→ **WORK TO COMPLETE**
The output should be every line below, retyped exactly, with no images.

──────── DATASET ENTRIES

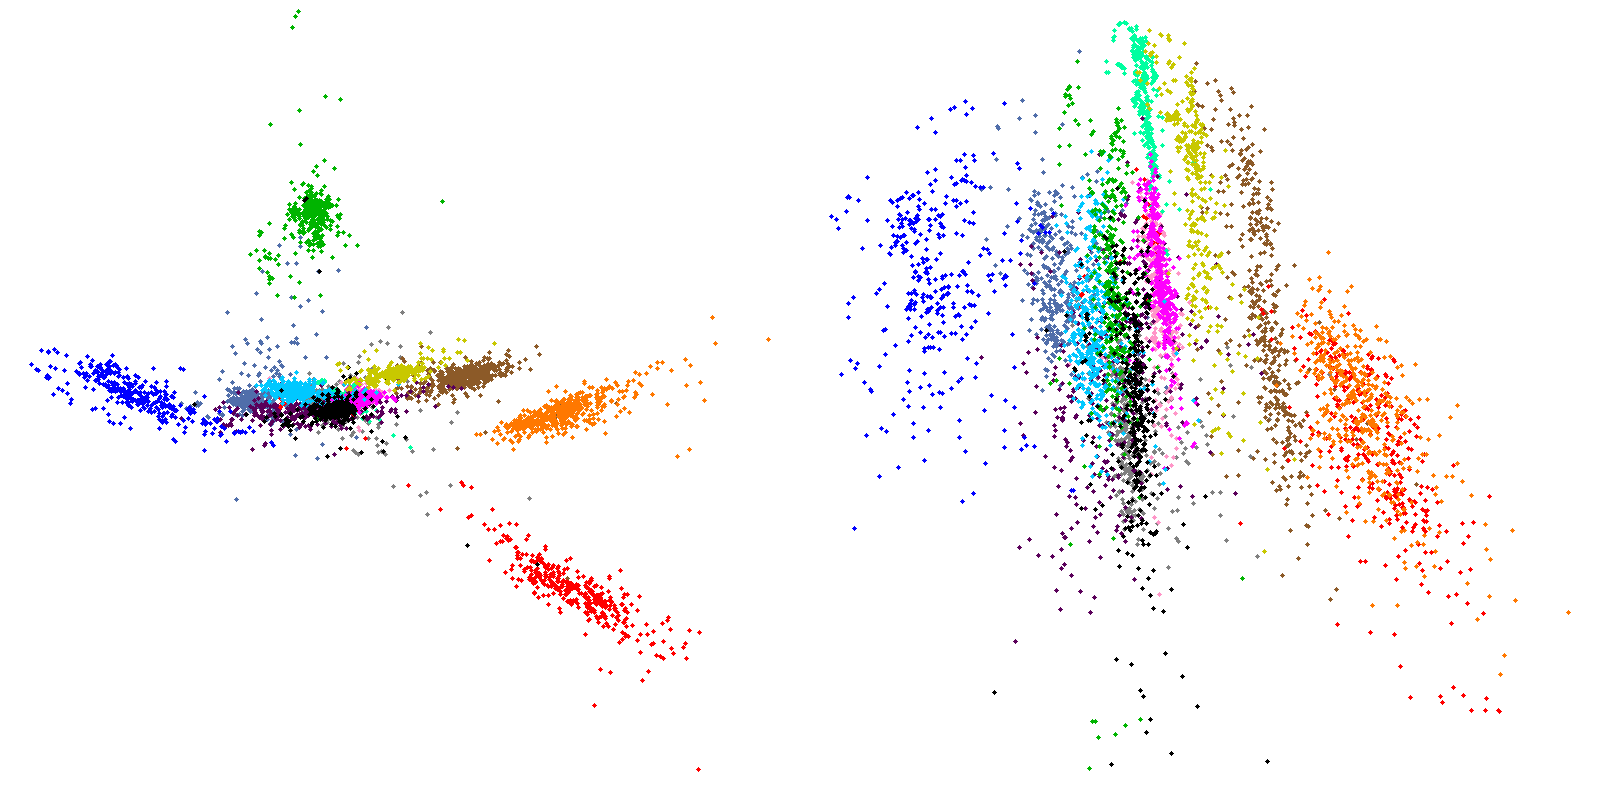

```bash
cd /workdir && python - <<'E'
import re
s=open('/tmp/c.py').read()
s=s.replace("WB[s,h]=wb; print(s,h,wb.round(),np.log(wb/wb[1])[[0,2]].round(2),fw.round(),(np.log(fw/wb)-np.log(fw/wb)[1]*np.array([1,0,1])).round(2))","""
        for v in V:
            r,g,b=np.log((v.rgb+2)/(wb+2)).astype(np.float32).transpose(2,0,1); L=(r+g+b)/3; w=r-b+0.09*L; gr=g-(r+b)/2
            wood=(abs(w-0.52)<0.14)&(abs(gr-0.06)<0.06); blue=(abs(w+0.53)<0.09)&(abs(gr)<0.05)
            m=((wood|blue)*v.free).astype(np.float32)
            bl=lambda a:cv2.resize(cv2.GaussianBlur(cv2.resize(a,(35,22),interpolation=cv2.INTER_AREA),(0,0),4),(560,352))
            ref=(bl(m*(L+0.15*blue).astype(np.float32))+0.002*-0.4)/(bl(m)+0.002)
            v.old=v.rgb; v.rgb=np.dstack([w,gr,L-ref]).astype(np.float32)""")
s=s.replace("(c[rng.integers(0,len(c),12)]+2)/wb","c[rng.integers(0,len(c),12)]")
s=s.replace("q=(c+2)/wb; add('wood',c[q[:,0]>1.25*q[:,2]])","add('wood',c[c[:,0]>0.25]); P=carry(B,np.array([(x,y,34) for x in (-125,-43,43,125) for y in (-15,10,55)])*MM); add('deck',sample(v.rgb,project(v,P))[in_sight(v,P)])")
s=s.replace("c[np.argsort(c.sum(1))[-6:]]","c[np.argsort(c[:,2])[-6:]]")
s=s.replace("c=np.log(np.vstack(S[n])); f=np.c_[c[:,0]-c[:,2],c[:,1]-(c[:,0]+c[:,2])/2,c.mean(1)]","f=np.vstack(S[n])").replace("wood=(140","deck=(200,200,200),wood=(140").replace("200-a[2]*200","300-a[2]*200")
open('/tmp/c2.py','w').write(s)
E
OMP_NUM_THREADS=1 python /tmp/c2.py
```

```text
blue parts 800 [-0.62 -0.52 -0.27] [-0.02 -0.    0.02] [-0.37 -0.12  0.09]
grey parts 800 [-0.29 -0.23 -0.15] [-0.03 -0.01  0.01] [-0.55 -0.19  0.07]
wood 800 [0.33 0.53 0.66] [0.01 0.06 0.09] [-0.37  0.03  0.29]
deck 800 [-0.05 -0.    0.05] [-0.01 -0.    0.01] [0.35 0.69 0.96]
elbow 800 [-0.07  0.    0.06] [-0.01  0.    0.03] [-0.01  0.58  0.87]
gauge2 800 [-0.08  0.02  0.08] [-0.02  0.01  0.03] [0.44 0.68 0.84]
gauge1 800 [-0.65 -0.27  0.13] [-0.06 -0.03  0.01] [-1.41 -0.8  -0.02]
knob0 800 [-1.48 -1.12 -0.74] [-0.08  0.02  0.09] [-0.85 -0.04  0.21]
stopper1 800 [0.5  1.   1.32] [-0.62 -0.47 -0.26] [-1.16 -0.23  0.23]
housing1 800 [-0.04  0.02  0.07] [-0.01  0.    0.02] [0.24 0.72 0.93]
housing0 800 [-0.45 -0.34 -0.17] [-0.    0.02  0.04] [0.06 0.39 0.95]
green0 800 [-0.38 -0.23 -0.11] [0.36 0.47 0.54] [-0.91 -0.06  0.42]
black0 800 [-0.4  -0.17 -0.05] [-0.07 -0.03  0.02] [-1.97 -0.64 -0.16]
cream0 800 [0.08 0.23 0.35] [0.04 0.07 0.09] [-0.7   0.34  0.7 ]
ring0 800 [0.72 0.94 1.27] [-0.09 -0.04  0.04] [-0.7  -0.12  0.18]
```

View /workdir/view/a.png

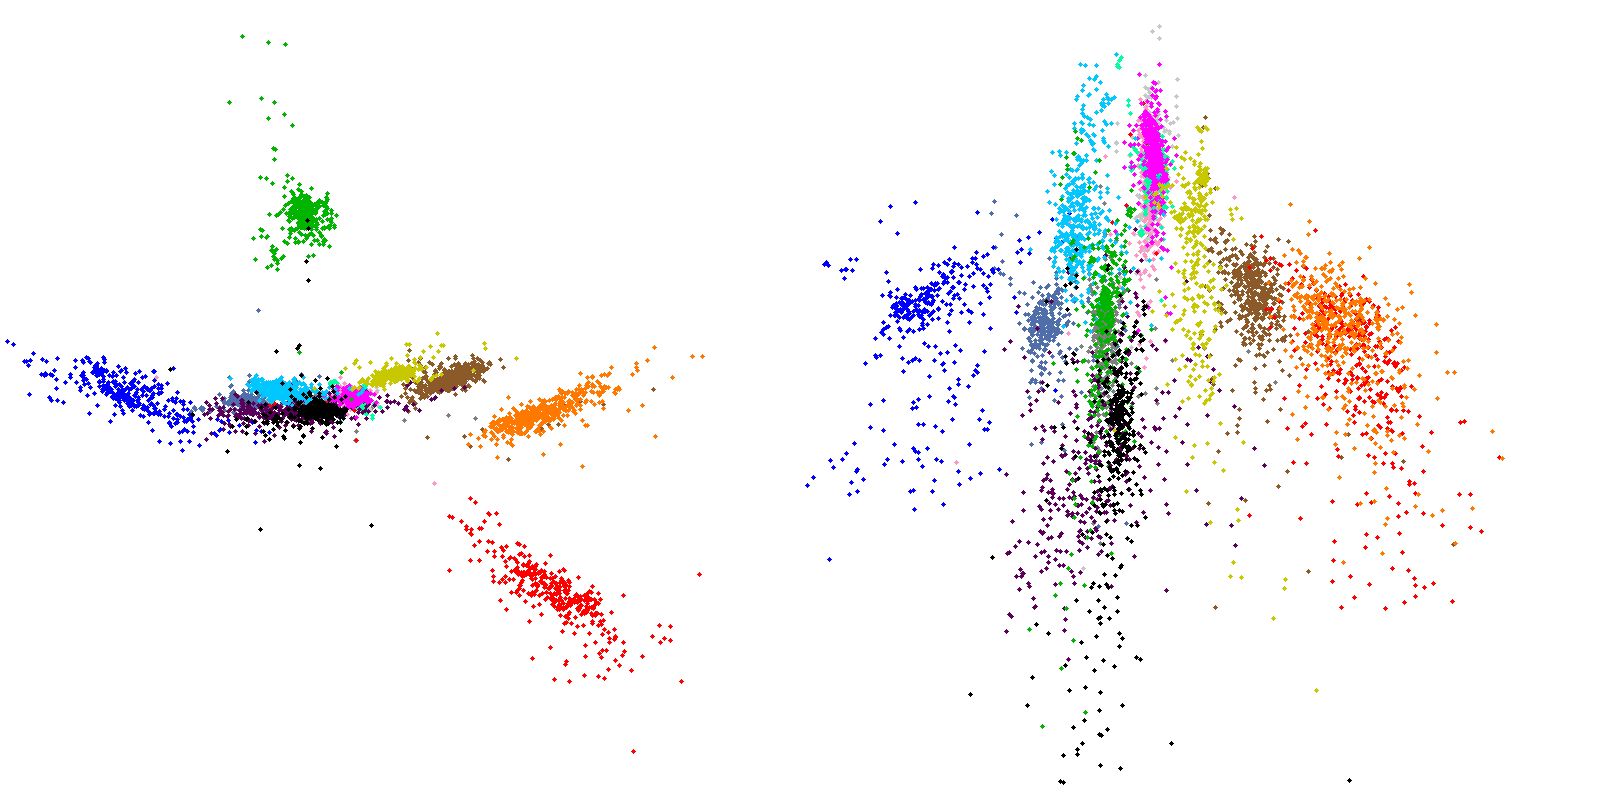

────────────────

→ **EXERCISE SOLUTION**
```bash
cd /workdir && python - <<'E'
import re
s=open('/tmp/c.py').read()
s=s.replace("WB[s,h]=wb; print(s,h,wb.round(),np.log(wb/wb[1])[[0,2]].round(2),fw.round(),(np.log(fw/wb)-np.log(fw/wb)[1]*np.array([1,0,1])).round(2))","""
        for v in V:
            r,g,b=np.log((v.rgb+2)/(wb+2)).astype(np.float32).transpose(2,0,1); L=(r+g+b)/3; w=r-b+0.09*L; gr=g-(r+b)/2
            wood=(abs(w-0.52)<0.14)&(abs(gr-0.06)<0.06); blue=(abs(w+0.53)<0.09)&(abs(gr)<0.05)
            m=((wood|blue)*v.free).astype(np.float32)
            bl=lambda a:cv2.resize(cv2.GaussianBlur(cv2.resize(a,(35,22),interpolation=cv2.INTER_AREA),(0,0),4),(560,352))
            ref=(bl(m*(L+0.15*blue).astype(np.float32))+0.002*-0.4)/(bl(m)+0.002)
            v.old=v.rgb; v.rgb=np.dstack([w,gr,L-ref]).astype(np.float32)""")
s=s.replace("(c[rng.integers(0,len(c),12)]+2)/wb","c[rng.integers(0,len(c),12)]")
s=s.replace("q=(c+2)/wb; add('wood',c[q[:,0]>1.25*q[:,2]])","add('wood',c[c[:,0]>0.25]); P=carry(B,np.array([(x,y,34) for x in (-125,-43,43,125) for y in (-15,10,55)])*MM); add('deck',sample(v.rgb,project(v,P))[in_sight(v,P)])")
s=s.replace("c[np.argsort(c.sum(1))[-6:]]","c[np.argsort(c[:,2])[-6:]]")
s=s.replace("c=np.log(np.vstack(S[n])); f=np.c_[c[:,0]-c[:,2],c[:,1]-(c[:,0]+c[:,2])/2,c.mean(1)]","f=np.vstack(S[n])").replace("wood=(140","deck=(200,200,200),wood=(140").replace("200-a[2]*200","300-a[2]*200")
open('/tmp/c2.py','w').write(s)
E
OMP_NUM_THREADS=1 python /tmp/c2.py
```

```text
blue parts 800 [-0.62 -0.52 -0.27] [-0.02 -0.    0.02] [-0.37 -0.12  0.09]
grey parts 800 [-0.29 -0.23 -0.15] [-0.03 -0.01  0.01] [-0.55 -0.19  0.07]
wood 800 [0.33 0.53 0.66] [0.01 0.06 0.09] [-0.37  0.03  0.29]
deck 800 [-0.05 -0.    0.05] [-0.01 -0.    0.01] [0.35 0.69 0.96]
elbow 800 [-0.07  0.    0.06] [-0.01  0.    0.03] [-0.01  0.58  0.87]
gauge2 800 [-0.08  0.02  0.08] [-0.02  0.01  0.03] [0.44 0.68 0.84]
gauge1 800 [-0.65 -0.27  0.13] [-0.06 -0.03  0.01] [-1.41 -0.8  -0.02]
knob0 800 [-1.48 -1.12 -0.74] [-0.08  0.02  0.09] [-0.85 -0.04  0.21]
stopper1 800 [0.5  1.   1.32] [-0.62 -0.47 -0.26] [-1.16 -0.23  0.23]
housing1 800 [-0.04  0.02  0.07] [-0.01  0.    0.02] [0.24 0.72 0.93]
housing0 800 [-0.45 -0.34 -0.17] [-0.    0.02  0.04] [0.06 0.39 0.95]
green0 800 [-0.38 -0.23 -0.11] [0.36 0.47 0.54] [-0.91 -0.06  0.42]
black0 800 [-0.4  -0.17 -0.05] [-0.07 -0.03  0.02] [-1.97 -0.64 -0.16]
cream0 800 [0.08 0.23 0.35] [0.04 0.07 0.09] [-0.7   0.34  0.7 ]
ring0 800 [0.72 0.94 1.27] [-0.09 -0.04  0.04] [-0.7  -0.12  0.18]
```

View /workdir/view/a.png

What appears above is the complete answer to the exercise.